Alfred is a member of the Miskitu Indigenous people and is the first member of her family to attend university and law school. When she first went to law school in Nicaragua in 2001, Indigenous human rights wasn't a big movement and it didn't get a lot of attention. There weren't attorneys at the time in Nicaragua doing Indigenous human rights work. 

In 2001, she started working on Indigenous land and natural resources rights in Nicaragua. She met former IPLP faculty co-chair Professor S. James Anaya during an internship at the Inter-American Commission on Human Rights (IACHR), and it was there that he inspired her to go to University of Arizona Law to complete her Master of Laws (LLM) in Indigenous law and policy.  

After completing her LLM, she became the first Indigenous lawyer for the IACHR executive secretariat, an important milestone in the Indigenous rights movement. While working with the IACHR, she helped to expand the framework of case studies on Indigenous issues within the IACHR executive secretariat, which allowed for more cases related to individual rights of Indigenous peoples and collective land rights, territories, natural resources, consultation, political rights, freedom of expression and health rights to be heard. 

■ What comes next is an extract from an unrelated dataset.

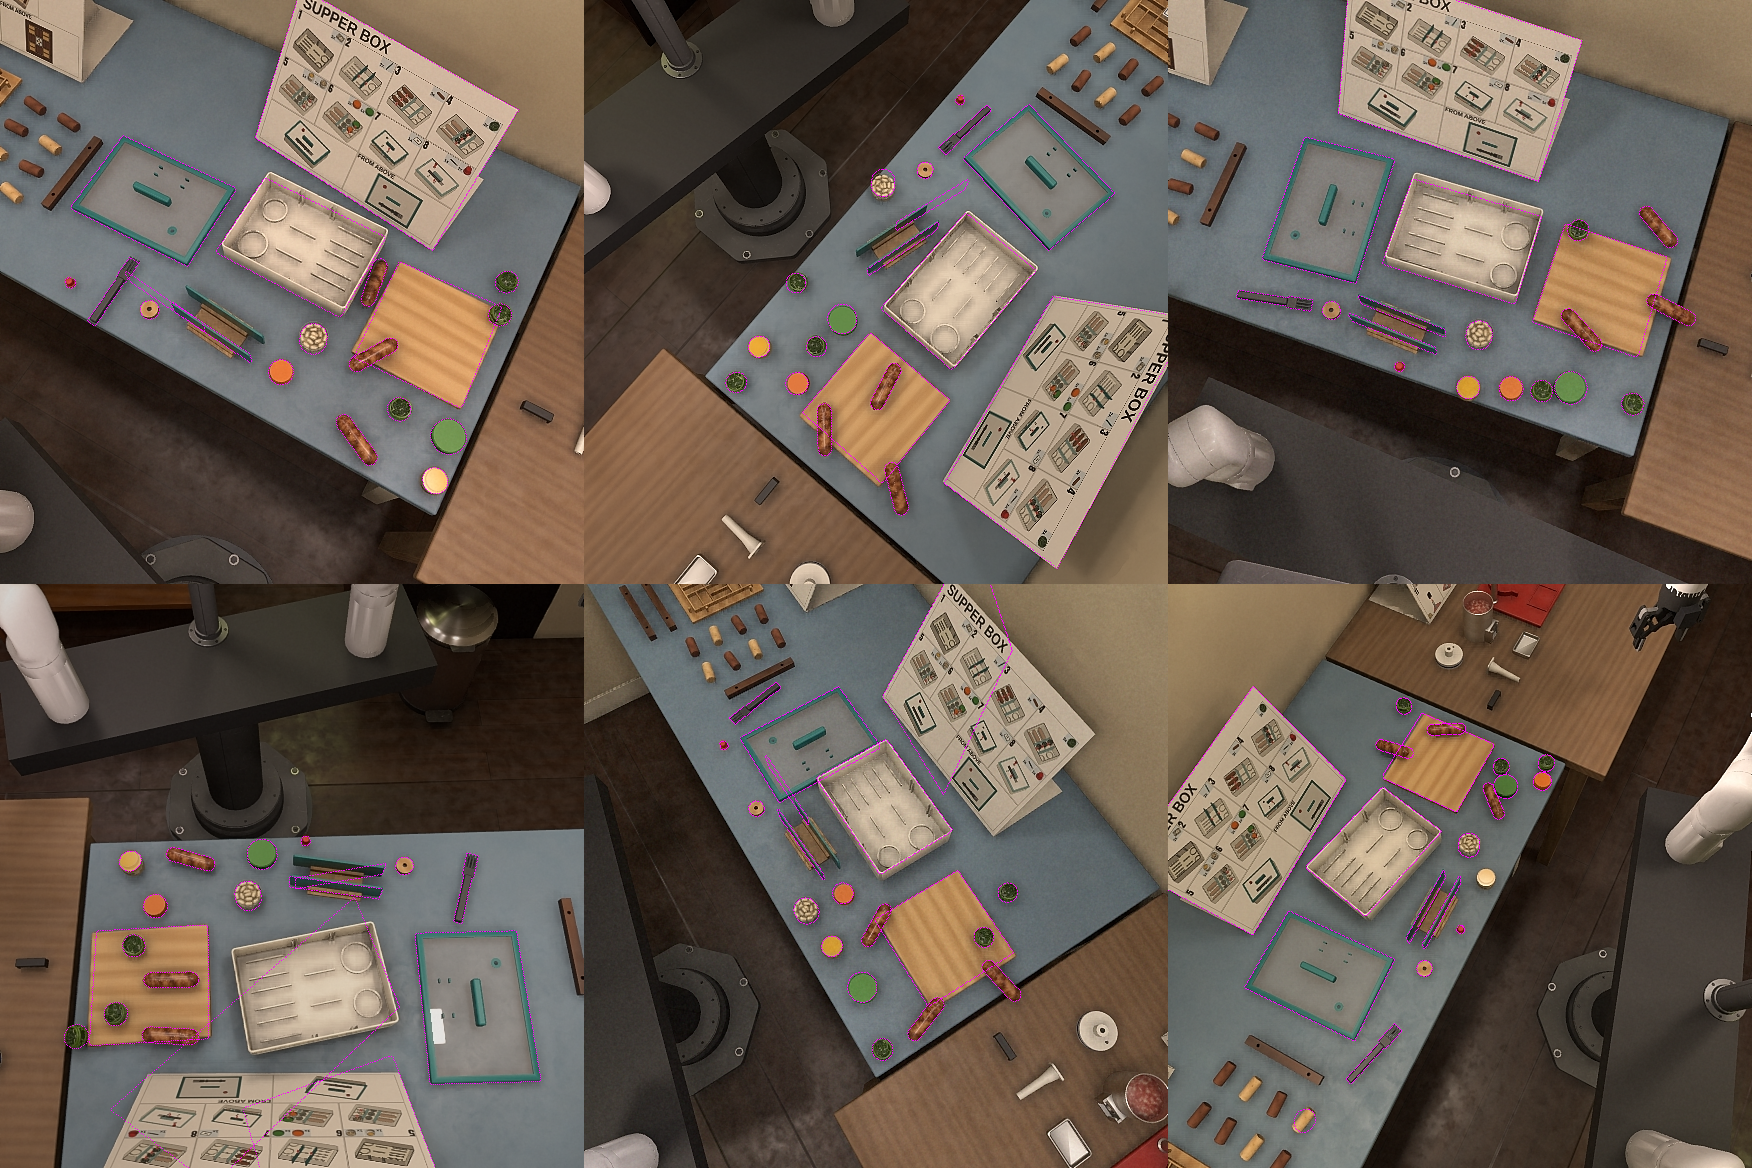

Alfred later returned to Nicaragua following the Awas Tingni case, a landmark judgement by the Inter-American Court of Human Rights that found the Nicaraguan government in violation of the collective land rights of the Awas Tingni people. There she assisted with the process of demarcating Indigenous lands for all Indigenous communities in the country.  She then went on to develop training, seminars, and different conferences on human rights and Indigenous peoples in countries across the Americas and Europe, experiences she attributes partially to her time in the IPLP program. 

“The IPLP program is an international benchmark that has provided the opportunity to reach important spaces in international human rights organizations, such as the Inter-American Commission on Human Rights and special mechanisms such as the EMRIP, to promote the development of the collective rights of Indigenous peoples.